Following Redstone's comments, Viacom shares rose 19 cents on Wednesday, closing at $36.63, in an otherwise down day for the market.
The mogul holds more than 70 percent of Viacom voting shares, and has long been known as obsessive about the stock price of his companies. He has even been known to call up trading desks at brokerages to demand an explanation if a firm sold a large block of Viacom shares.
Redstone's actions sent a clear signal to both Wall Street and Hollywood: the high-priced talent deals that have been a weight on his company's Paramount Pictures movie studio aren't going to fly any more.
"I sent a message to Hollywood to 'just say no'," said Redstone in an interview on Wednesday. "We are over-paying for stars. 'The system' means the stars get it all, and the studios are lucky to stay alive. That system will not exist at Paramount."

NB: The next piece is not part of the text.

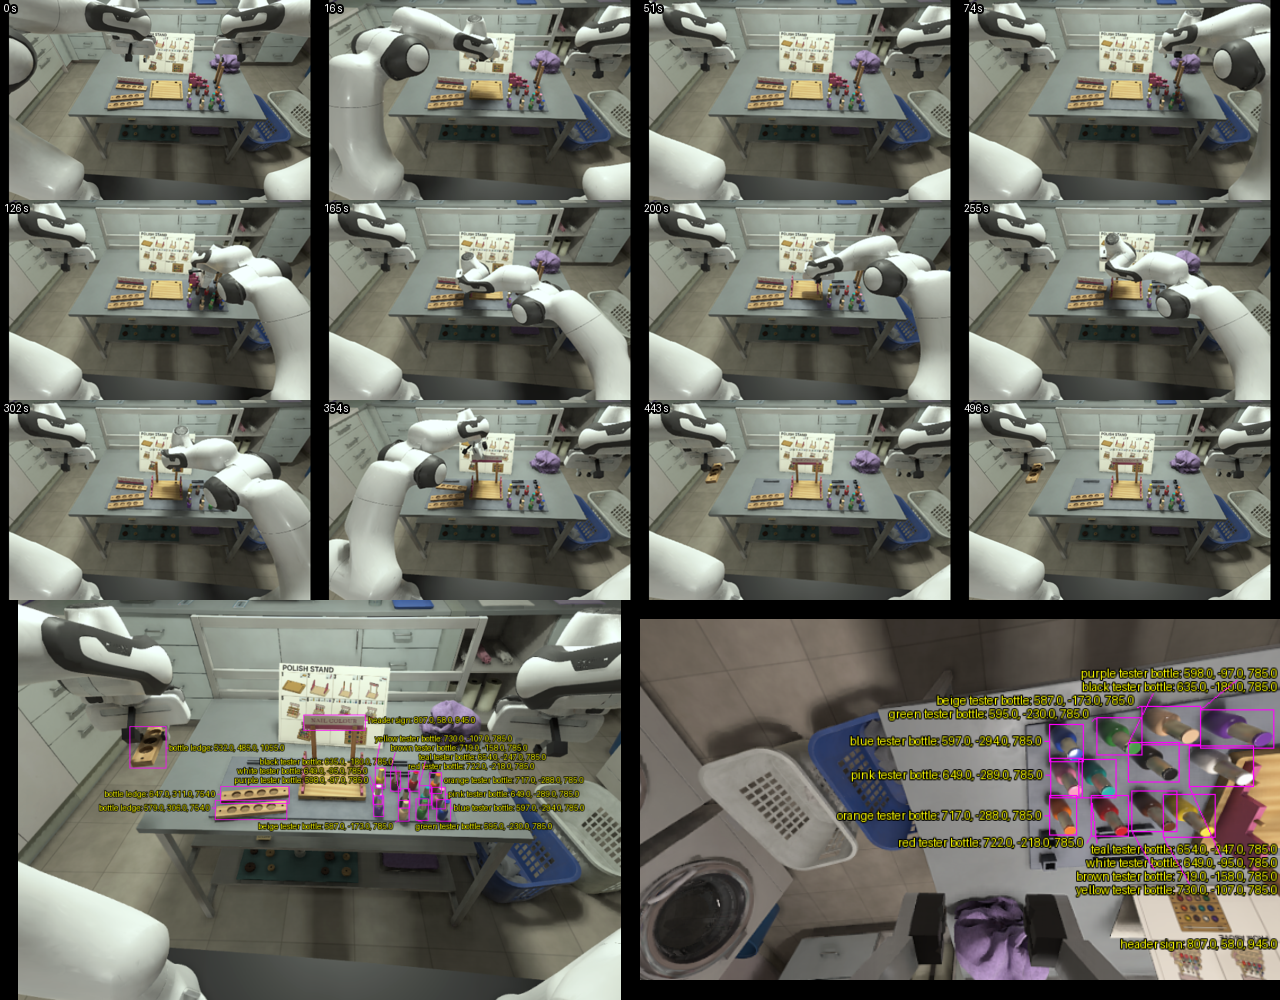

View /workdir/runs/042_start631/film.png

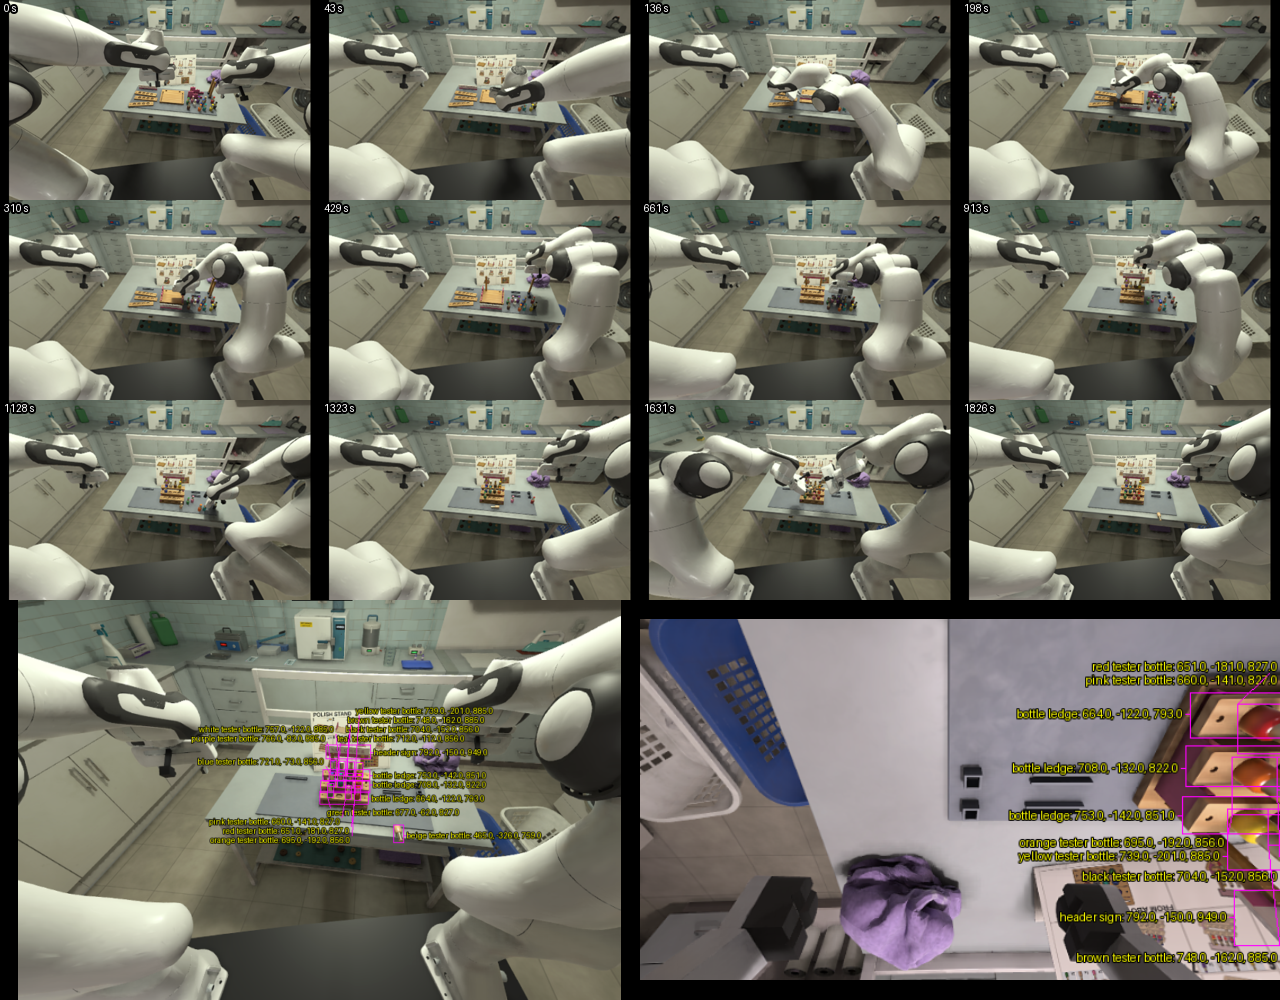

Redstone's banishment of Cruise, had some questioning whether the 84-year-old patriarch, who built the nation's third-largest entertainment empire from a band of drive-in theatres inherited from his father, had lost his reasoning. In a business famous for coddling celebrities, Redstone had bluntly belittled one of Paramount's most bankable stars.
The 44-year-old actor and production partner Paula Wagner have enjoyed a lucrative deal at Paramount that, in recent years, has provided as much as $10 million a year to cover overhead, project development and other costs related to running their film production label.
The two sides had been trying to negotiate a new arrangement, but both sides had reached the conclusion that Cruise and Wagner would not accept Paramount's scaled-back offer of $2.5 million a year.